Al describir las utopías, Trousson dice: "El ideal es que todos los ciudadanos estén asimilados al Estado e identificados con él [.. .1 El ciudadano de Utopía ha aprendido a hacer abstracción de sí mismo para entregarse sin reservas al todo" (1995, p. 47). El todo se entiende como el bienestar general y esta devoción altruista garantiza el buen funcionamiento de la utopía. Ahora bien, es contra la Voluntad malvada que causa el sufrimiento que debe levantarse el adepto schopenhaueriano. Lo logra con los mismos medios del ciudadano de Utopía (despreocuparse de sí mismo, mostrar abnegación y abstinencia, entregarse a una causa, pero está dedicado a la salvación personal más que a la colectiva, aunque someter el propio egoísmo puede ayudar a otros. Queda, sin embargo, que la liberación lograda es individual. Otra diferencia entre la utopía ordinaria y la moral schopenhaueriana es que el individuo que la adopta debe luchar contra una fuerza ajena e interna: la Voluntad, motor de impulsos arcaicos. El seguidor de Schopenhauer, por tanto, lucha contra el otro en sí mismo. No contra el uno mismo, consciente y libre, que es un aliado, sino contra el otro dentro de uno, que lo empuja a desear, reproducirse, alimentarse, para satisfacer sus necesidades más viles y feroces: el otro en sí mismo, la bestia humana,12 lo empuja a satisfacerlos salvajemente. De modo sorprendente, estos son los mismos impulsos que las utopías se esfuerzan tanto por erradicar:

De forma general, hemos de reconocer que la creación de una utopía -es decir, de un mundo tal como debería ser- expresa una sensación de fracaso en la adaptación al mundo tal como es. El utopista se siente incómodo en la sociedad de su tiempo, cuyas taras advierte y condena. Un hombre de acción intentará reformar ese mundo en el que vive, cambiar el orden de cosas, ejercer una presión sobre la Historia. El utopista, por su parte, no cree en la eficacia de su acción personal: escépttico o timorato o incapaz de una acción concreta. Esa debilidad aguza aún más una necesidad de revancha y compensación. Excluido de la lucha activa, se atrinchera en la abstracción; opta por borrar la realidad para reconstruirla en el pensamiento, crear un mundo conforme a sus deseos. (Trousson, 1995, pp. 39-40)
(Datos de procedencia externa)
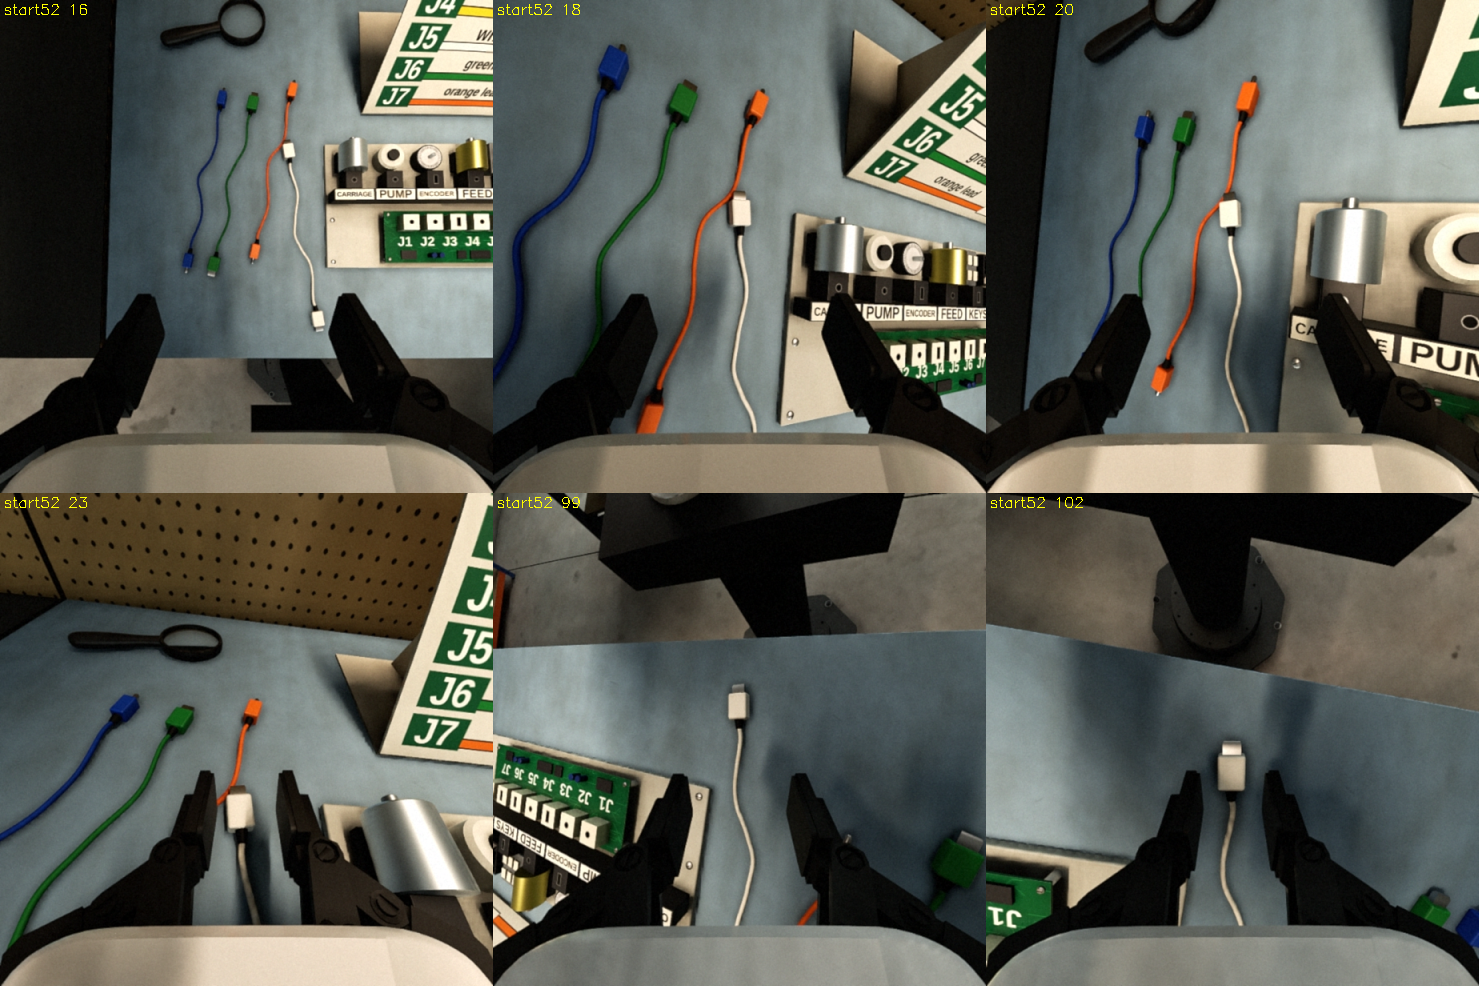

Ya sea un ciudadano de Utopía o un seguidor de Schopenhauer, el hombre racional y razonable tiene un solo enemigo: él mismo. En Schopenhauer, este enemigo tiene otro nombre: es la "voluntad de vivir". Sin embargo, Zola no se adhiere del todo a la filosofía pesimista en La alegría de vivir, aunque la retoma y fic-cionaliza gran parte de ella, lo que complica aún más el fenómeno de la posesión del Yo por el Otro.

En efecto, en esta obra, muy diferente de otras novelas de la serie, el personaje no está habitado por la bestia humana (hombre de las cavernas), no es visitado por un antepasado loco (tía Dide); es el mismo Schopenhauer quien persigue a Lázaro más allá de la tumba. Es más, La alegría de vivir demoniza a Schopenhauer, no su doctrina, sino al hombre:13 "¡Ah!, ¿no te lo dije?, soñé que tu Schopenhauer se enteró de nuestro matrimonio en el otro mundo, y que descendía por la noche para tirarnos de los pies" (Zola, 2019, p. 76). Figura astuta, incluso infernal, utiliza a los muertos vivientes o al fantasma para emerger del pasado en el presente relatado. Recordemos que estamos en un régimen naturalista, donde la escritura se apega, en teoría, al realismo más científico y estricto. Peor aún, Lazare durante sus crisis está poseído por Schopenhauer, como le sucede al pecador bajo la influencia del Gran Tentador: "Cada día que pasaba, Pauline creía notar en Lazare algo desconocido y turbador, que la sublevaba" (p. 73.) Ese extraño es el mismo viejo cínico. Lazare comienza a actuar o hablar a pesar de sí mismo, como ventrílocuo, afirmando que "quería suprimir la vida para de ese modo suprimir el miedo" (p. 228), a pesar del terrible miedo que suele causarle la muerte.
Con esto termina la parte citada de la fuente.